Após a conclusão da primeira semana, Zogaib afirma que encarou as seguintes como se fossem etapas de um “Tour de France” misturado com “Cape Epic”. Ele não tinha mais consciência dos dias da semana ou do mês, apenas focava em completar a “etapa seguinte”, sucessivamente, seguindo a planilha dos trechos que havia elaborado. A rotina no final do dia era primeiro se alimentar, cuidar da bike e só depois tomar banho e descansar.  

O planejamento inicial elaborado por ele não foi cumprido à risca devido a problemas mecânicos, condições climáticas e outros imprevistos, e, por isso, ele teve que adaptar todo o roteiro durante o percurso. Isso, para ele, se mostrou  ser outra aventura, pois como não levou barraca, Fernando era obrigado a chegar em alguma cidade para pernoitar, o que, às vezes, o fazia rodar uma quilometragem maior ou menor do que a pretendida no dia. “Normal, né?! Assim como em nossa vida nem tudo sai como o planejado! O que importa é que eu chegava inteiro!”, conclui o atleta. 

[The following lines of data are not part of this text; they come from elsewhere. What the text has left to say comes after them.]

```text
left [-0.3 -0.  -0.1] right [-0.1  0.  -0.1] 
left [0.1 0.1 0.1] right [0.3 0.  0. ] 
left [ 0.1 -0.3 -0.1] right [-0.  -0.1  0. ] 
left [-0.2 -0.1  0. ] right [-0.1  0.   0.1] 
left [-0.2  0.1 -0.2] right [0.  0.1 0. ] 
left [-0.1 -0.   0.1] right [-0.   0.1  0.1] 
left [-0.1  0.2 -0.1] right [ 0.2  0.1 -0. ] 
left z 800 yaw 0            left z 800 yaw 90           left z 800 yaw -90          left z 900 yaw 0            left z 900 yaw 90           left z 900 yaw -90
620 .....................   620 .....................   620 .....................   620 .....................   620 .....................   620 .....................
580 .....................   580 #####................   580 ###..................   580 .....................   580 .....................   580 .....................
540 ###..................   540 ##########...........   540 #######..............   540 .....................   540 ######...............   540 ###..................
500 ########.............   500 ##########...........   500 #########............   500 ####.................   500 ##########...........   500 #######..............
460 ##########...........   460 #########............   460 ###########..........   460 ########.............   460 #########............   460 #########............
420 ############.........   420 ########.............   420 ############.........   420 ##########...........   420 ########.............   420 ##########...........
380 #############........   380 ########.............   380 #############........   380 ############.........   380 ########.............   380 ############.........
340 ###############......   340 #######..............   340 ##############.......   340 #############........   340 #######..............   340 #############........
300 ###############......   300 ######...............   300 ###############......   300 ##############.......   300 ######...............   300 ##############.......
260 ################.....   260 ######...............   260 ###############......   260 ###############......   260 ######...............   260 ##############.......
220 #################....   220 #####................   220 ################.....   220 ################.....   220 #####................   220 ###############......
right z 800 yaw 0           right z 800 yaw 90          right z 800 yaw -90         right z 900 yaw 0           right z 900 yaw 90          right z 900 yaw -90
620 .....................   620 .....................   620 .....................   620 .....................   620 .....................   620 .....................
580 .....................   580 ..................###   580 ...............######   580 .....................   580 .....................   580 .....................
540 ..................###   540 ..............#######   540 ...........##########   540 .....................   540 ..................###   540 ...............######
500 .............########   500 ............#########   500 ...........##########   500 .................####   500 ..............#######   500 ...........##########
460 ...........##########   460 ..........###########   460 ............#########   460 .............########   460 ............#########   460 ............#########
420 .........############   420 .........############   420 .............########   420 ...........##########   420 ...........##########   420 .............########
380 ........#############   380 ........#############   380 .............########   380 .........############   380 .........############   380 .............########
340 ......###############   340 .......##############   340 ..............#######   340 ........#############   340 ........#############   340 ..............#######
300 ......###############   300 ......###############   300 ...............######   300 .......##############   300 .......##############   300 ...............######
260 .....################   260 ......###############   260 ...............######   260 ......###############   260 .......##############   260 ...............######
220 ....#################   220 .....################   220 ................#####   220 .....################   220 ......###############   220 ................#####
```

Esse otimismo foi fundamental para os momentos de dificuldades, que foram muitos, principalmente ao cruzar grandes centros e rodovias de grande movimento, algumas durante tempestades. “Na rodovia Régis Bittencourt, por exemplo, eu vi três acidentes, no mesmo dia em que os carros rodaram e bateram. Eu também vi um motociclista cair e rolar por uns 70 metros bem na minha frente. Diante desses fatos, só me restava rezar e pedir proteção divina”.

“É claro que atravessar o país de bicicleta é perigosíssimo, mas, ao mesmo tempo, é de uma beleza imensurável. Eu passei por lugares tão lindos que me fizeram chorar só de olhar, vivi os momentos e as emoções mais fortes da minha vida, gritei alto por várias vezes, cantei, toquei bateria no ar, fiz coreografias em cima da bike. Eu dançava mesmo! Por vezes, eu era o artista no palco, e em outras eu era a platéia fazendo o coro do refrão. Eu até mesmo perdia a noção de que estava pedalando. Quando eu via passar uma Honda biz na rodovia eu pensava que o cara era louco de estar com uma moto tão fraca numa rodovia tão perigosa como aquela… mas aí me lembrava que eu estava ali de bicicleta!”.

A viagem foi concluída em 50 dias, com 10.160 quilómetros percorridos em 404 horas de pedal, o que dá uma velocidade média geral de 25.5 km/h. Sobre o fato de ser uma média de velocidade bastante alta para um cicloturista, principalmente num trecho tão longo, Zogaib comenta: “sempre foi uma característica minha rodar rápido, mesmo em cicloviagens. Em tom de brincadeira, eu costumo dizer que pratico o cicloturismo competitivo. Mas contra quem é este “cicloturismo competitivo”? Contra eu mesmo! Tem coisa mais legal que isso?